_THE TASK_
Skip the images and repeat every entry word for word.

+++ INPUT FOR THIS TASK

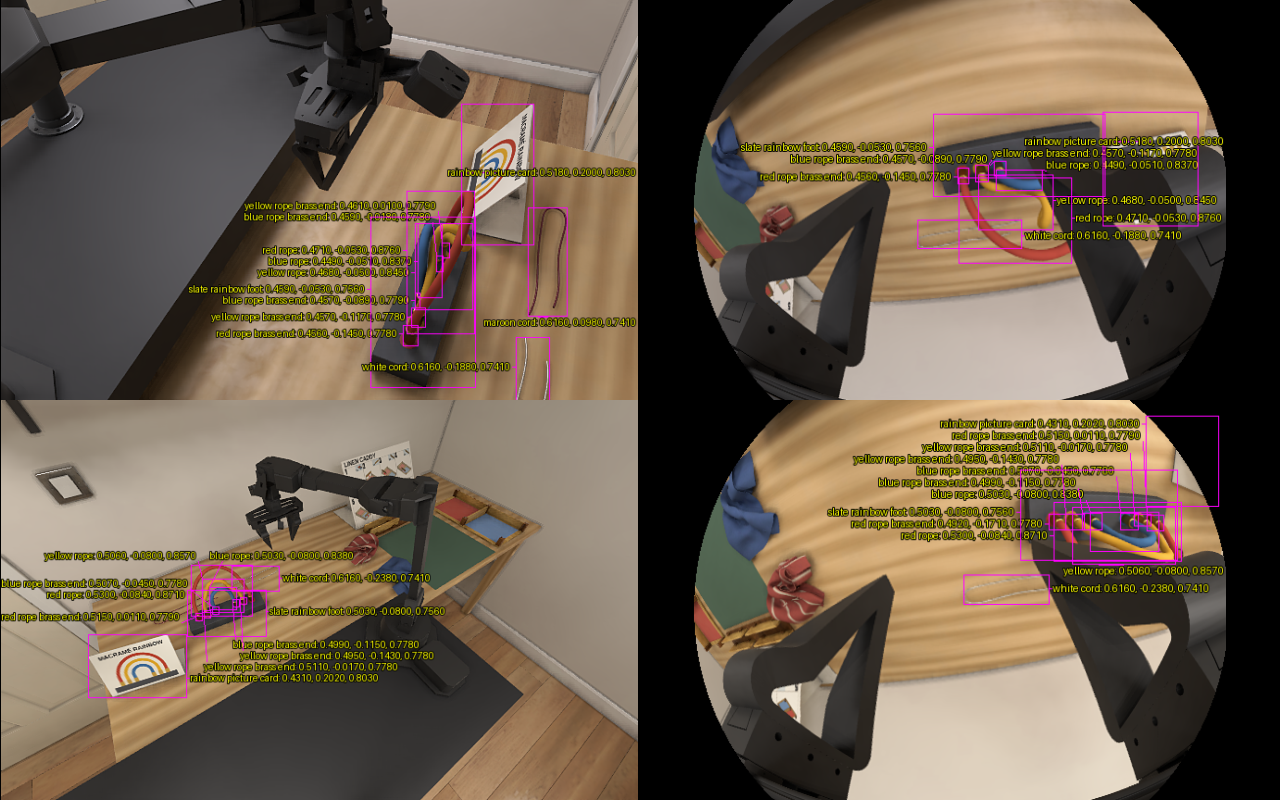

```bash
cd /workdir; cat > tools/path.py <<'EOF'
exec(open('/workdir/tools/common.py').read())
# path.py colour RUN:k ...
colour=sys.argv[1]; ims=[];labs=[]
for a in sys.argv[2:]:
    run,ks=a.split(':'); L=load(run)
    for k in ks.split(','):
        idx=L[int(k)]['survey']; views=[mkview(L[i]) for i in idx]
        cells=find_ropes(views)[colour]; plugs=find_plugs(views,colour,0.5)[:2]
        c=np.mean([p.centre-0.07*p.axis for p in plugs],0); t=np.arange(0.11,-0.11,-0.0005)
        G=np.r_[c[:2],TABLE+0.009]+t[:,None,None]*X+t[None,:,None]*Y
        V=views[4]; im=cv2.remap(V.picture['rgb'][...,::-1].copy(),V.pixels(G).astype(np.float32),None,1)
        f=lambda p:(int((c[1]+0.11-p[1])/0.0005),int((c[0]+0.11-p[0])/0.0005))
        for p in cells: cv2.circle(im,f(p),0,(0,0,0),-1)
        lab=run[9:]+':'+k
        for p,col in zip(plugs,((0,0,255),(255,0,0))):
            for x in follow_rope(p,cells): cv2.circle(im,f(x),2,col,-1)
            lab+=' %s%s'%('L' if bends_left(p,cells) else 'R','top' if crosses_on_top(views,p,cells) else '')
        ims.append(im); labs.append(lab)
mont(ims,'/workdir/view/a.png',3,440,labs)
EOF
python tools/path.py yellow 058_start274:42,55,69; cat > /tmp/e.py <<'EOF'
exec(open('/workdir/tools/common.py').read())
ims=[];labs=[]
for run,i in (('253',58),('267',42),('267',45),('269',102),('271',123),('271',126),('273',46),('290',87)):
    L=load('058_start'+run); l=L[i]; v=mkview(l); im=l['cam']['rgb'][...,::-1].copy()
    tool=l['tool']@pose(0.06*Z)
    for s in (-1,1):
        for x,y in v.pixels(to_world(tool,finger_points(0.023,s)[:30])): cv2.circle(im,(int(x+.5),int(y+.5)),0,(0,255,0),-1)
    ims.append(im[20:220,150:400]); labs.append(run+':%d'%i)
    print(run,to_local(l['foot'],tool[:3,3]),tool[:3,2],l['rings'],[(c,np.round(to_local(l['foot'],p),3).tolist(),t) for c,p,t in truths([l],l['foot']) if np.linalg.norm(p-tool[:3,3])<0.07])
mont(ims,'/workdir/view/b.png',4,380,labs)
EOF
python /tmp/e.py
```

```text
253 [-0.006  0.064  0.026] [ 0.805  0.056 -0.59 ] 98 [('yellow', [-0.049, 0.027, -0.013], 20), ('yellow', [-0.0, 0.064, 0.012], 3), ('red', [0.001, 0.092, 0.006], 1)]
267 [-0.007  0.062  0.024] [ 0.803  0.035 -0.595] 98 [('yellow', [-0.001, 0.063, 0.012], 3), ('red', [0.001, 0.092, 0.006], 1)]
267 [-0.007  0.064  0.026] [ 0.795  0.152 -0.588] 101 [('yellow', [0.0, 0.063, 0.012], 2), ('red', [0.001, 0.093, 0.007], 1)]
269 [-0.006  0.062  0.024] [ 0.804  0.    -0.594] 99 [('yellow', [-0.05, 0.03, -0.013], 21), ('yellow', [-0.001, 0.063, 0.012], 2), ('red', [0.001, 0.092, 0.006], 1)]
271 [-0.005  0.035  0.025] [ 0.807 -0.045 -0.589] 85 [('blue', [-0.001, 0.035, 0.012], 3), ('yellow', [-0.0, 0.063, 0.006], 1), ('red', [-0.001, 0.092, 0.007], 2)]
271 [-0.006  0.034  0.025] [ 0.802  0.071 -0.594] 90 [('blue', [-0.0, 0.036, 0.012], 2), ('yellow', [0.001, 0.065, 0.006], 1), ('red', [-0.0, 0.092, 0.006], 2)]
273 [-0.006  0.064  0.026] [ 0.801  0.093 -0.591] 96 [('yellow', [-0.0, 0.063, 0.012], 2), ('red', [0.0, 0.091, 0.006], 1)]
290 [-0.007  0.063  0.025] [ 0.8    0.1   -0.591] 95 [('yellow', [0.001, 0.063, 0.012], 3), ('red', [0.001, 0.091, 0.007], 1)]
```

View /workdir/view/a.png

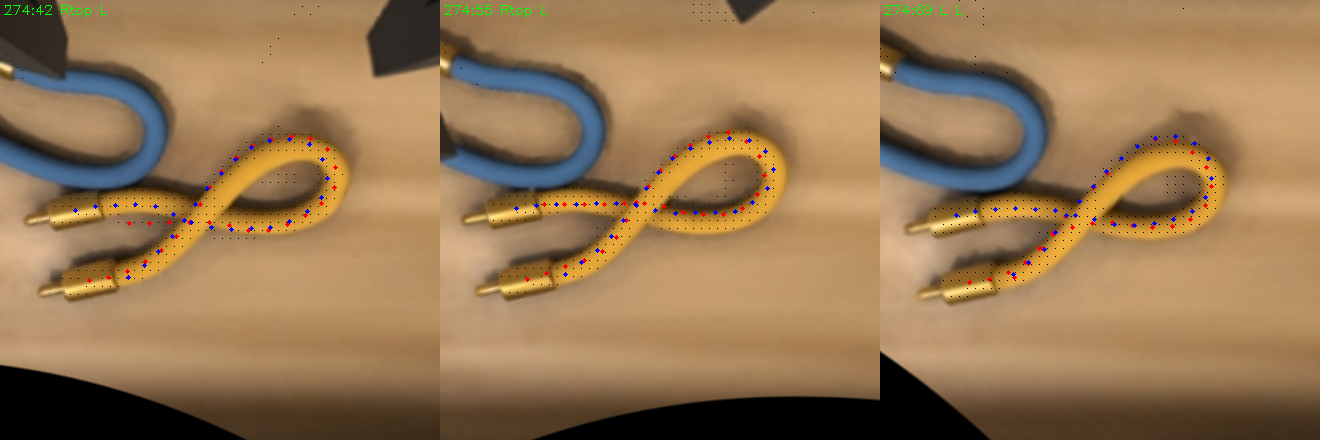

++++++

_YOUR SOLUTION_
```bash
cd /workdir; cat > tools/path.py <<'EOF'
exec(open('/workdir/tools/common.py').read())
# path.py colour RUN:k ...
colour=sys.argv[1]; ims=[];labs=[]
for a in sys.argv[2:]:
    run,ks=a.split(':'); L=load(run)
    for k in ks.split(','):
        idx=L[int(k)]['survey']; views=[mkview(L[i]) for i in idx]
        cells=find_ropes(views)[colour]; plugs=find_plugs(views,colour,0.5)[:2]
        c=np.mean([p.centre-0.07*p.axis for p in plugs],0); t=np.arange(0.11,-0.11,-0.0005)
        G=np.r_[c[:2],TABLE+0.009]+t[:,None,None]*X+t[None,:,None]*Y
        V=views[4]; im=cv2.remap(V.picture['rgb'][...,::-1].copy(),V.pixels(G).astype(np.float32),None,1)
        f=lambda p:(int((c[1]+0.11-p[1])/0.0005),int((c[0]+0.11-p[0])/0.0005))
        for p in cells: cv2.circle(im,f(p),0,(0,0,0),-1)
        lab=run[9:]+':'+k
        for p,col in zip(plugs,((0,0,255),(255,0,0))):
            for x in follow_rope(p,cells): cv2.circle(im,f(x),2,col,-1)
            lab+=' %s%s'%('L' if bends_left(p,cells) else 'R','top' if crosses_on_top(views,p,cells) else '')
        ims.append(im); labs.append(lab)
mont(ims,'/workdir/view/a.png',3,440,labs)
EOF
python tools/path.py yellow 058_start274:42,55,69; cat > /tmp/e.py <<'EOF'
exec(open('/workdir/tools/common.py').read())
ims=[];labs=[]
for run,i in (('253',58),('267',42),('267',45),('269',102),('271',123),('271',126),('273',46),('290',87)):
    L=load('058_start'+run); l=L[i]; v=mkview(l); im=l['cam']['rgb'][...,::-1].copy()
    tool=l['tool']@pose(0.06*Z)
    for s in (-1,1):
        for x,y in v.pixels(to_world(tool,finger_points(0.023,s)[:30])): cv2.circle(im,(int(x+.5),int(y+.5)),0,(0,255,0),-1)
    ims.append(im[20:220,150:400]); labs.append(run+':%d'%i)
    print(run,to_local(l['foot'],tool[:3,3]),tool[:3,2],l['rings'],[(c,np.round(to_local(l['foot'],p),3).tolist(),t) for c,p,t in truths([l],l['foot']) if np.linalg.norm(p-tool[:3,3])<0.07])
mont(ims,'/workdir/view/b.png',4,380,labs)
EOF
python /tmp/e.py
```

```text
253 [-0.006  0.064  0.026] [ 0.805  0.056 -0.59 ] 98 [('yellow', [-0.049, 0.027, -0.013], 20), ('yellow', [-0.0, 0.064, 0.012], 3), ('red', [0.001, 0.092, 0.006], 1)]
267 [-0.007  0.062  0.024] [ 0.803  0.035 -0.595] 98 [('yellow', [-0.001, 0.063, 0.012], 3), ('red', [0.001, 0.092, 0.006], 1)]
267 [-0.007  0.064  0.026] [ 0.795  0.152 -0.588] 101 [('yellow', [0.0, 0.063, 0.012], 2), ('red', [0.001, 0.093, 0.007], 1)]
269 [-0.006  0.062  0.024] [ 0.804  0.    -0.594] 99 [('yellow', [-0.05, 0.03, -0.013], 21), ('yellow', [-0.001, 0.063, 0.012], 2), ('red', [0.001, 0.092, 0.006], 1)]
271 [-0.005  0.035  0.025] [ 0.807 -0.045 -0.589] 85 [('blue', [-0.001, 0.035, 0.012], 3), ('yellow', [-0.0, 0.063, 0.006], 1), ('red', [-0.001, 0.092, 0.007], 2)]
271 [-0.006  0.034  0.025] [ 0.802  0.071 -0.594] 90 [('blue', [-0.0, 0.036, 0.012], 2), ('yellow', [0.001, 0.065, 0.006], 1), ('red', [-0.0, 0.092, 0.006], 2)]
273 [-0.006  0.064  0.026] [ 0.801  0.093 -0.591] 96 [('yellow', [-0.0, 0.063, 0.012], 2), ('red', [0.0, 0.091, 0.006], 1)]
290 [-0.007  0.063  0.025] [ 0.8    0.1   -0.591] 95 [('yellow', [0.001, 0.063, 0.012], 3), ('red', [0.001, 0.091, 0.007], 1)]
```

View /workdir/view/a.png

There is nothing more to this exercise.